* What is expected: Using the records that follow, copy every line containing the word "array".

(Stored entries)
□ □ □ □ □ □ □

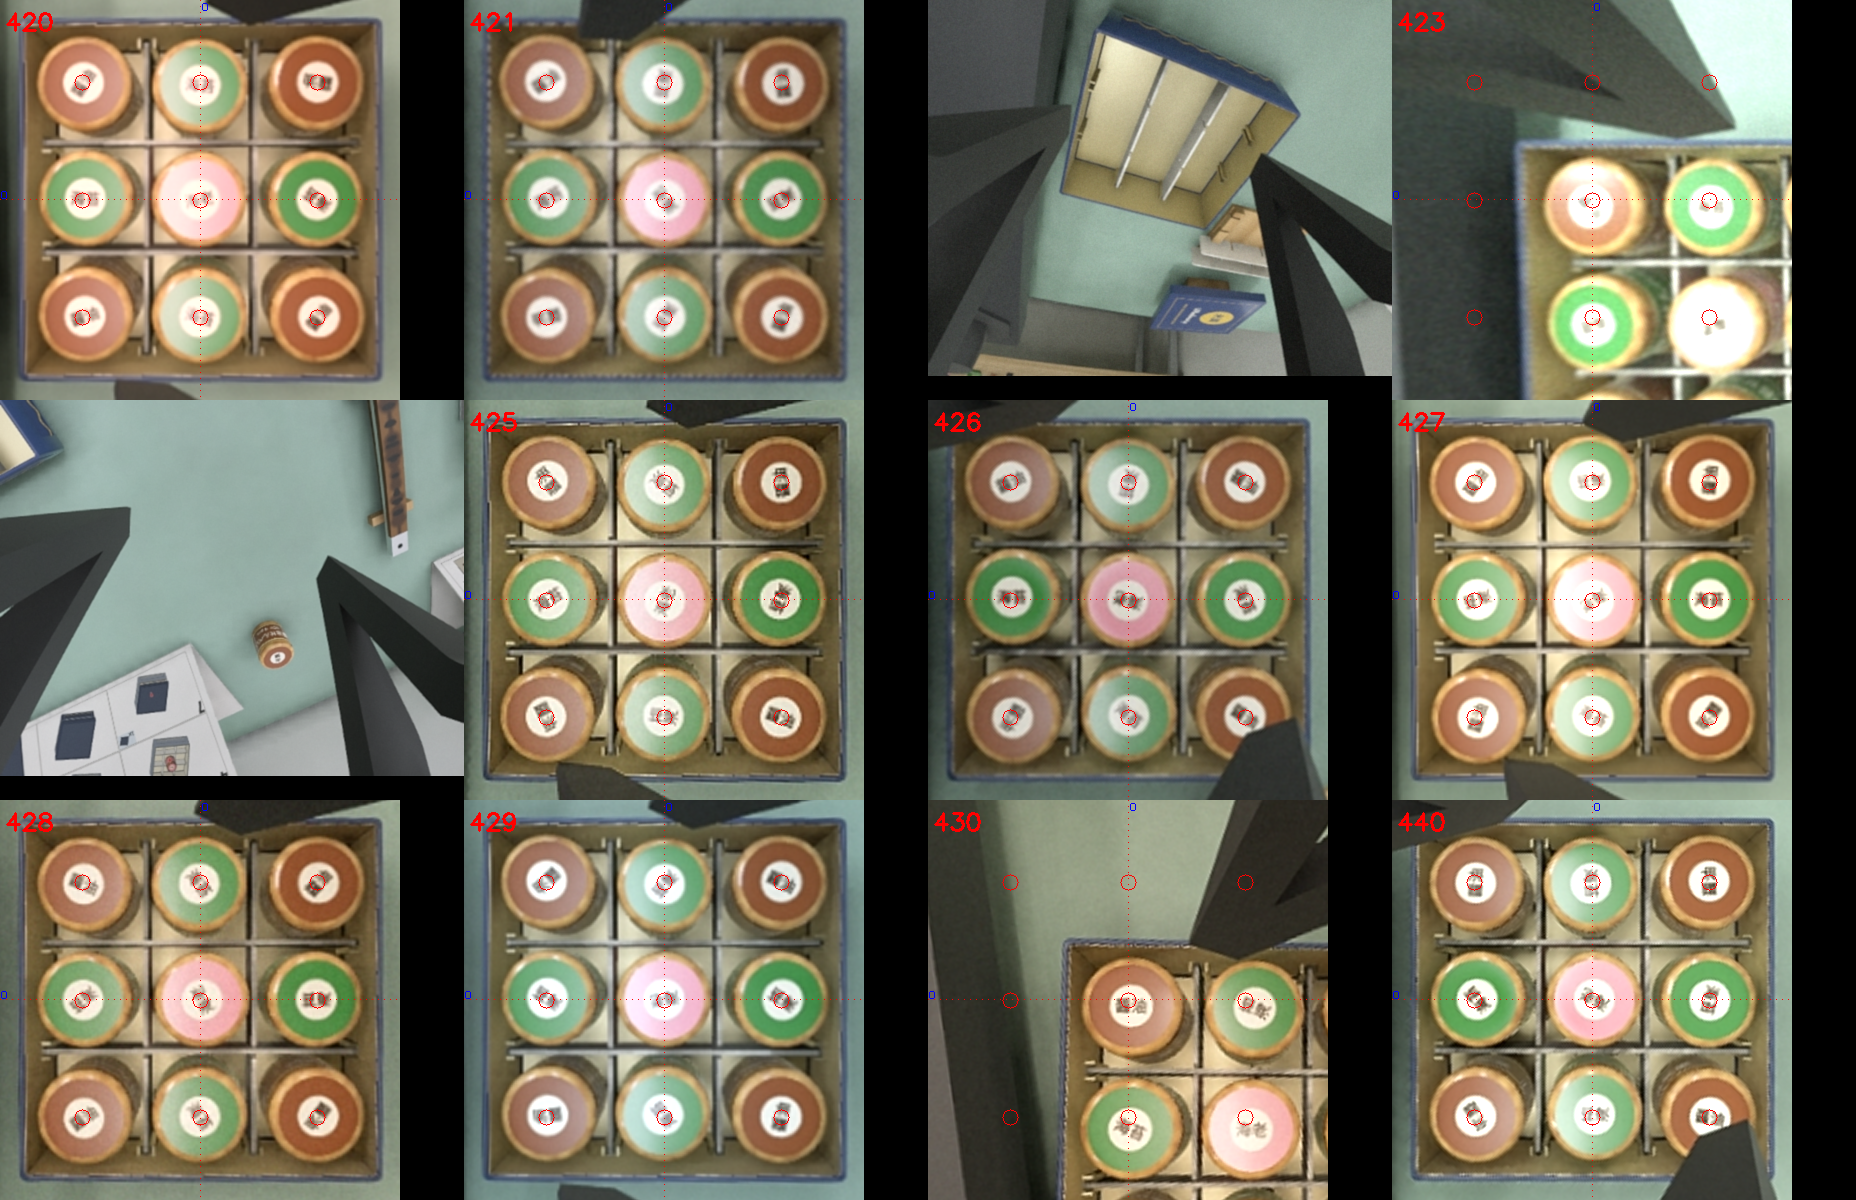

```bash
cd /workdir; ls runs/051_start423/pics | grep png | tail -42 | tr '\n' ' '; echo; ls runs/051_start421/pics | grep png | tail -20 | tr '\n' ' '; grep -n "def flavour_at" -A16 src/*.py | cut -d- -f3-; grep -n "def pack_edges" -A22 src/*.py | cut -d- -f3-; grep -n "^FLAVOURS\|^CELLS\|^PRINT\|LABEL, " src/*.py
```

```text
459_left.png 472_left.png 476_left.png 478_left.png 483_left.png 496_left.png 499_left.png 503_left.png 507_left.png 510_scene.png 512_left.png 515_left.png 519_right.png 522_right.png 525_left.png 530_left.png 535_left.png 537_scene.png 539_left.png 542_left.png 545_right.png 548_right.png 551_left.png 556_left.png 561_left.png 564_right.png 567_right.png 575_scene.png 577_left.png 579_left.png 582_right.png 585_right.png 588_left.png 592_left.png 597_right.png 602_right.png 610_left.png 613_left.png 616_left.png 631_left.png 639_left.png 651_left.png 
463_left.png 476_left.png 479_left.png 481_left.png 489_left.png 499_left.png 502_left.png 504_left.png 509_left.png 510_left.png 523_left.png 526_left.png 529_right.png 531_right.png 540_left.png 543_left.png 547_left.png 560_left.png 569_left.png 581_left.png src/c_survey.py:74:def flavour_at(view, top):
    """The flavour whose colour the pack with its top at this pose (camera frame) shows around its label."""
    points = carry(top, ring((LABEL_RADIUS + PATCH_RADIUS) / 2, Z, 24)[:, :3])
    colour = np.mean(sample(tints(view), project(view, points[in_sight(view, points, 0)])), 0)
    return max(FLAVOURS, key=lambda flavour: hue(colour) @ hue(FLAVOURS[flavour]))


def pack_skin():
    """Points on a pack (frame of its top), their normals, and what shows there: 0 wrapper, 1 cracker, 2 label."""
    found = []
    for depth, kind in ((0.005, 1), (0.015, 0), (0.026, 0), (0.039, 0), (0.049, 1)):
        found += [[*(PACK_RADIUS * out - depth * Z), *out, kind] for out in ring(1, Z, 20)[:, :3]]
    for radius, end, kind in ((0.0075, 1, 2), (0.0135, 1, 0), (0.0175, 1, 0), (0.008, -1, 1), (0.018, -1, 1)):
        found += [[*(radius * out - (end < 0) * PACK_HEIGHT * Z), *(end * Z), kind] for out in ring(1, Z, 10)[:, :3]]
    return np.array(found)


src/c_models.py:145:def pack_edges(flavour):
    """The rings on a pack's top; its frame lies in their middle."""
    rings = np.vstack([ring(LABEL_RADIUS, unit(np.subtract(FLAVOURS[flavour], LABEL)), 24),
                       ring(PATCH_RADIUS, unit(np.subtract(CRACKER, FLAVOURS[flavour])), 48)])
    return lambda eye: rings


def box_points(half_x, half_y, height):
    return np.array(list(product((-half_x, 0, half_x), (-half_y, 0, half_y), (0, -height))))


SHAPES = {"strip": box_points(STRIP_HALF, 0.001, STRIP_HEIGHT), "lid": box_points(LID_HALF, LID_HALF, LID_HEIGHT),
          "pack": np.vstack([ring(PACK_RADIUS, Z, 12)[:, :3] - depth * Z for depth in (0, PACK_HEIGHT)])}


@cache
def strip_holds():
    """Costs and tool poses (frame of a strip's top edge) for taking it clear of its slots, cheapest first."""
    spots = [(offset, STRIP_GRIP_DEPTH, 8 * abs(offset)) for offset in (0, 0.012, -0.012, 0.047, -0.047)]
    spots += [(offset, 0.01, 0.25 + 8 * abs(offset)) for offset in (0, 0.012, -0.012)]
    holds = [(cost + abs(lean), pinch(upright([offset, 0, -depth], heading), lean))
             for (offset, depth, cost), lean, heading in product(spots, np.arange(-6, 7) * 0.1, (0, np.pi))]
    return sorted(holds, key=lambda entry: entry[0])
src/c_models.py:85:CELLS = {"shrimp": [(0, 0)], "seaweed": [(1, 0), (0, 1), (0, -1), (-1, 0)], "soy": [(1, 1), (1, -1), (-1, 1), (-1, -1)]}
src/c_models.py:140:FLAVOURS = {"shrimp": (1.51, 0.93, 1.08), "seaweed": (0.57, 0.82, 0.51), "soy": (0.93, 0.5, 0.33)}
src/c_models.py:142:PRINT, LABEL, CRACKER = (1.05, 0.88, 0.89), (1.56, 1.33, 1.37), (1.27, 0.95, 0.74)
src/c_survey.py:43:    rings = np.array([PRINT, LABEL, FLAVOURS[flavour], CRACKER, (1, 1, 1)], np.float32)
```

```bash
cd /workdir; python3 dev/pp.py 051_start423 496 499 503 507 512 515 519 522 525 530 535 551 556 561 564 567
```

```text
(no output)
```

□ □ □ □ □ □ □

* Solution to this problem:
    return np.array(found)
    return np.array(list(product((-half_x, 0, half_x), (-half_y, 0, half_y), (0, -height))))
src/c_survey.py:43:    rings = np.array([PRINT, LABEL, FLAVOURS[flavour], CRACKER, (1, 1, 1)], np.float32)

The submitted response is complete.